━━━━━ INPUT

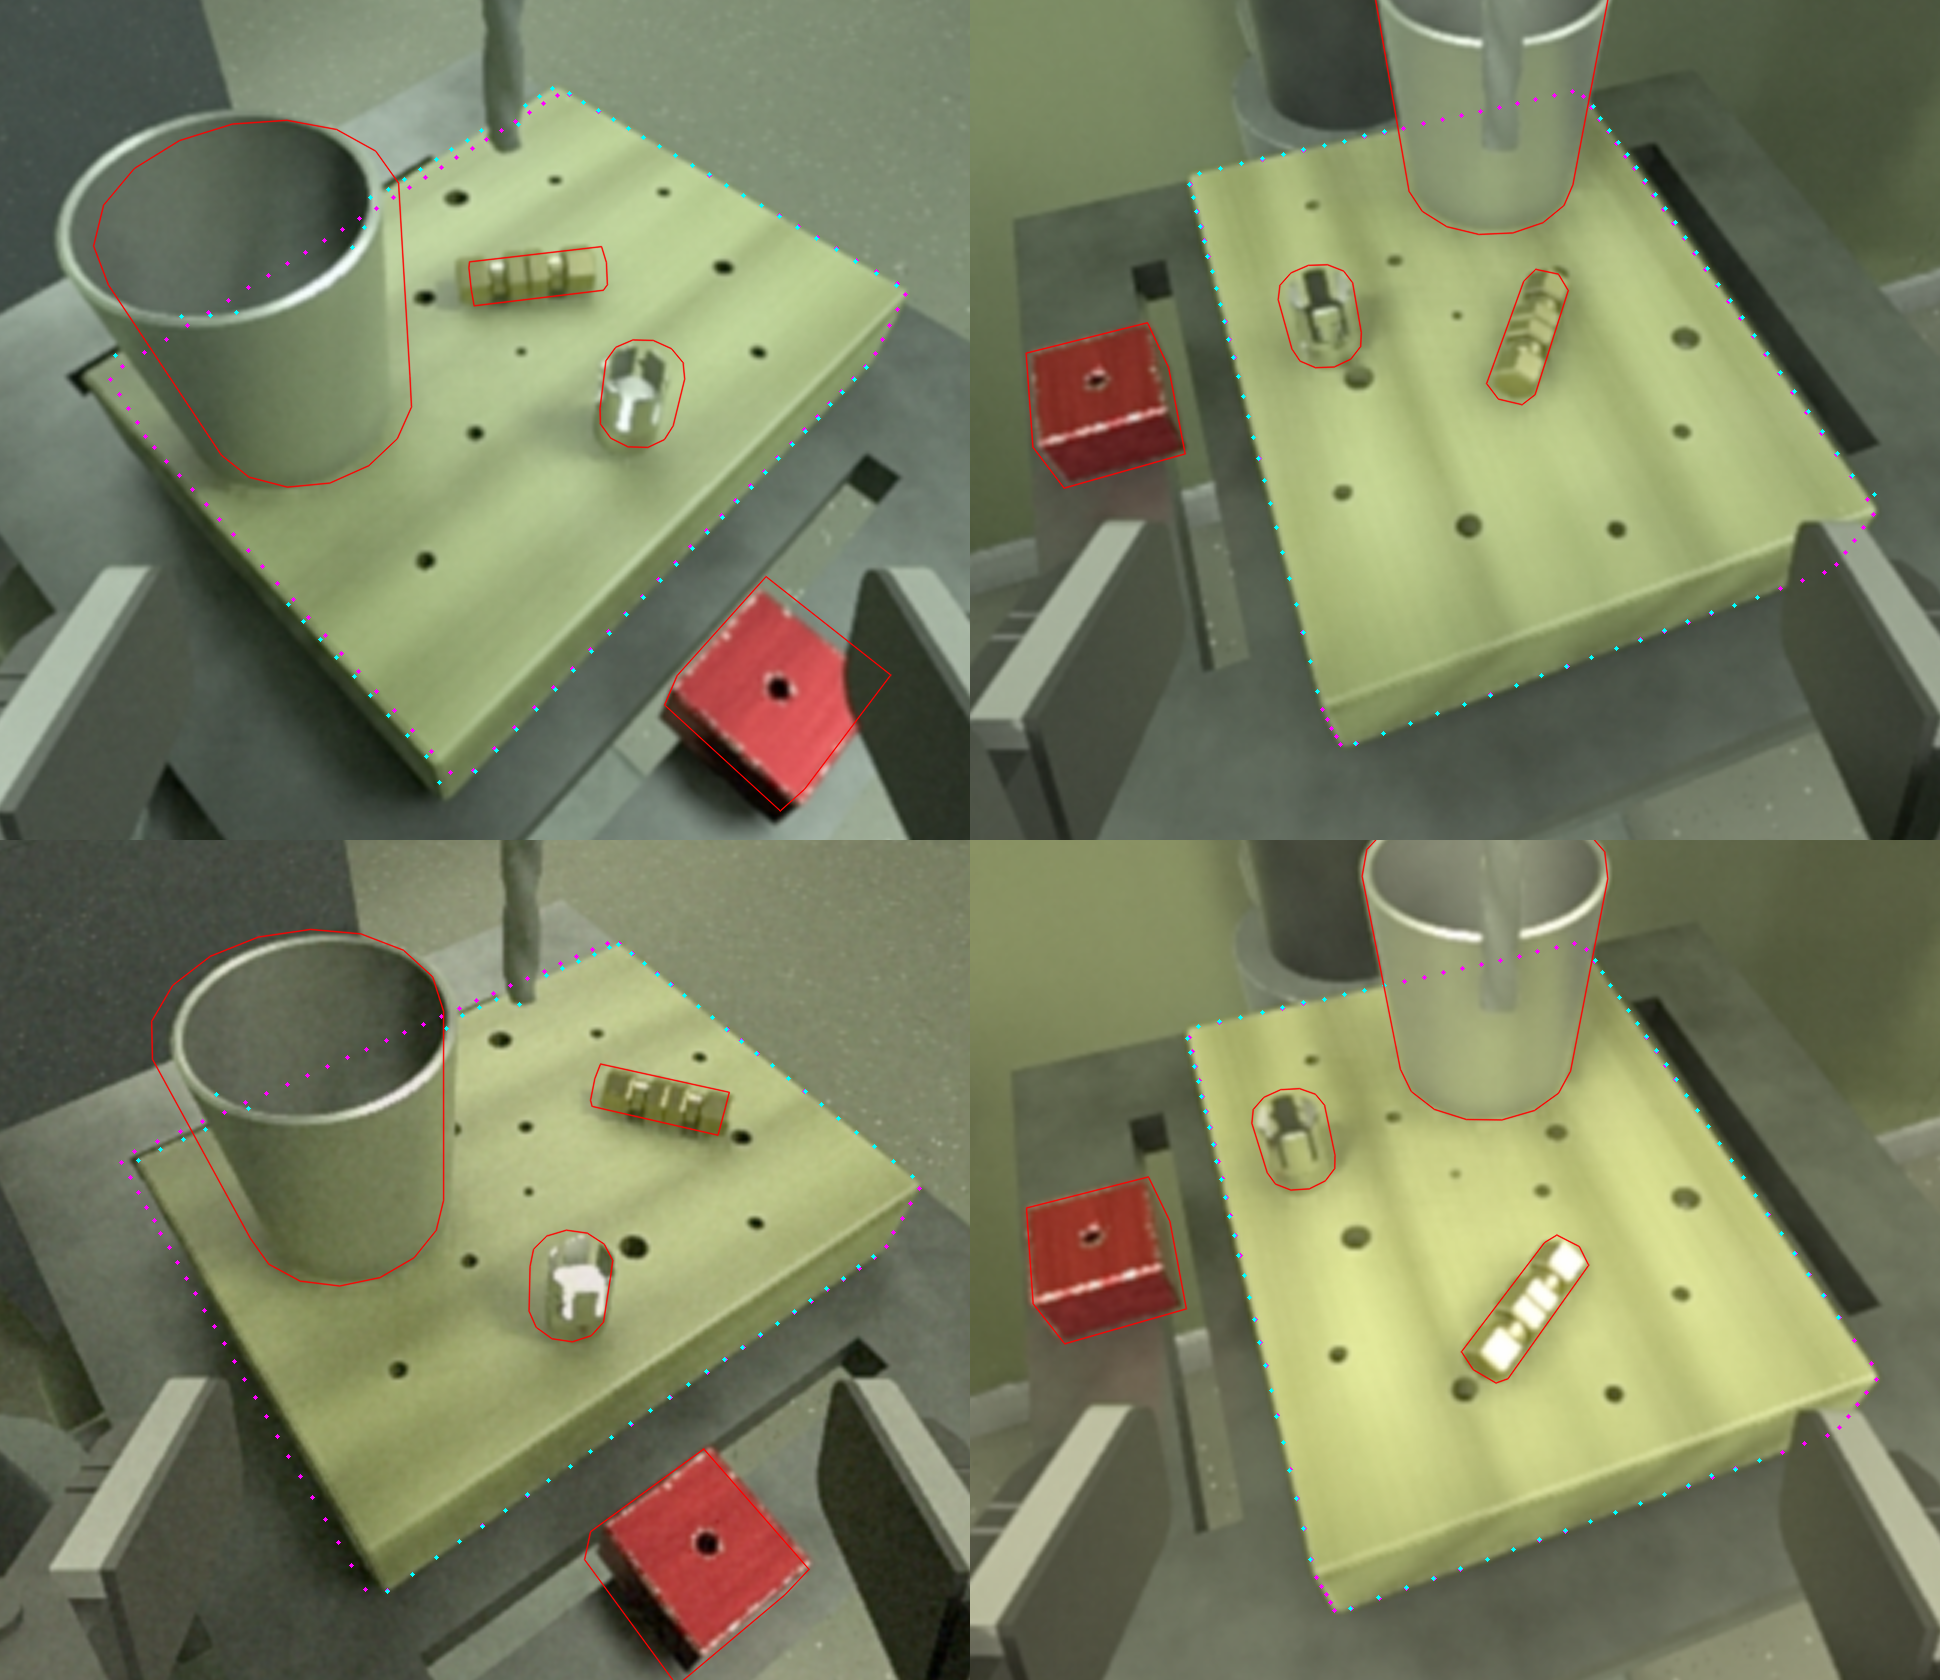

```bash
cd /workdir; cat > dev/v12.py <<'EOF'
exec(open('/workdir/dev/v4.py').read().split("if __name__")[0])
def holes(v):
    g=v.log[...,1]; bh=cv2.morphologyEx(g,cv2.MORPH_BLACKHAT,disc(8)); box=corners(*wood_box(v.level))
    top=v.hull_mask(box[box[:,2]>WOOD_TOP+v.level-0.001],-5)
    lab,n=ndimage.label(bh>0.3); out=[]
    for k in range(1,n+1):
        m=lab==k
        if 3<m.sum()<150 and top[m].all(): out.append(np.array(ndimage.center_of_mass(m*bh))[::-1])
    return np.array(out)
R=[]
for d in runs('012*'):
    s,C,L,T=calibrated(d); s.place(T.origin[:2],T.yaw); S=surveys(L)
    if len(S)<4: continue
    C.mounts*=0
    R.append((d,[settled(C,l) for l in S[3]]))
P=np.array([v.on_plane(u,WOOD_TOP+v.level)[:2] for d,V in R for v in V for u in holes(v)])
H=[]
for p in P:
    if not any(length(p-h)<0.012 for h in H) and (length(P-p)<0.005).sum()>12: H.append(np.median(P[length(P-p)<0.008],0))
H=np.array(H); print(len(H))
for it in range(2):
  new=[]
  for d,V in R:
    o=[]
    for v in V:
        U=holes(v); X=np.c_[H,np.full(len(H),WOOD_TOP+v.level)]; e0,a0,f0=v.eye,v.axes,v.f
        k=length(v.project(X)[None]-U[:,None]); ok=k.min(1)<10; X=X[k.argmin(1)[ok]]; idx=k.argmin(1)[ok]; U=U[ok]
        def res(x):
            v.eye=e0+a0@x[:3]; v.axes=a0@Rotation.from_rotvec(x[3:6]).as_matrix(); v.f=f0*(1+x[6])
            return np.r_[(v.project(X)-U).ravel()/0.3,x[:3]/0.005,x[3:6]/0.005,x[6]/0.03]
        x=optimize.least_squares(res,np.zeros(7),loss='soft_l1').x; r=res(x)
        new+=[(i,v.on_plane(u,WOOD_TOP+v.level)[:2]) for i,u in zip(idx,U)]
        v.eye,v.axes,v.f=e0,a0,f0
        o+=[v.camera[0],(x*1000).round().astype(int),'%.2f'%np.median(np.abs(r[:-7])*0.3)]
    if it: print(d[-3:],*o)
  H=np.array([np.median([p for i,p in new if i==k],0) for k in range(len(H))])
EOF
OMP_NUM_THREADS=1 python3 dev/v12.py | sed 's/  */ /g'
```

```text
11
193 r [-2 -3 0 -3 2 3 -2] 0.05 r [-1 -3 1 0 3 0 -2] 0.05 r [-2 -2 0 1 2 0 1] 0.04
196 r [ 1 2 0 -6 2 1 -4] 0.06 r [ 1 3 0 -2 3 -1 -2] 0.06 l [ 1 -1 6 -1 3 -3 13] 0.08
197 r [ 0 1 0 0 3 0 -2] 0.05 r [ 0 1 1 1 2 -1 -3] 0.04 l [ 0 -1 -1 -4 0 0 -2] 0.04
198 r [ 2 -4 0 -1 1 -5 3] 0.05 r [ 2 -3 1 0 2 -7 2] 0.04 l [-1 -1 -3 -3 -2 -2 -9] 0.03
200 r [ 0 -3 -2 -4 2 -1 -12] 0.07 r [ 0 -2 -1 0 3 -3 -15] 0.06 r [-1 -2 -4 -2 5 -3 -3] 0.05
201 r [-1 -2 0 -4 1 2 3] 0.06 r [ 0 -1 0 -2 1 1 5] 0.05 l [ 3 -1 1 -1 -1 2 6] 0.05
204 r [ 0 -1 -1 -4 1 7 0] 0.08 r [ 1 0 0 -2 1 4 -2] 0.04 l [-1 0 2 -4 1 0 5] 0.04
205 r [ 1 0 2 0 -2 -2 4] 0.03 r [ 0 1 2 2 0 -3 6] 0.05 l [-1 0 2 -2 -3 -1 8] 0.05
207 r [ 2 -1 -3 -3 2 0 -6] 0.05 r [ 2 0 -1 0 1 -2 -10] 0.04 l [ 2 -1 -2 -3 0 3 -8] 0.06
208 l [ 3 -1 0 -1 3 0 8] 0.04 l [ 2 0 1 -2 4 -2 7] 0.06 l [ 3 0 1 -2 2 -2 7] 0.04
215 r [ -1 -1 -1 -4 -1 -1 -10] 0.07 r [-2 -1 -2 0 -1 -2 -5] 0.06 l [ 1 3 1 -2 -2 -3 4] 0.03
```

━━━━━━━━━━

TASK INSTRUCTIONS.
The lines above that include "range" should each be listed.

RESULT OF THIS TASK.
    for k in range(1,n+1):
for it in range(2):
  H=np.array([np.median([p for i,p in new if i==k],0) for k in range(len(H))])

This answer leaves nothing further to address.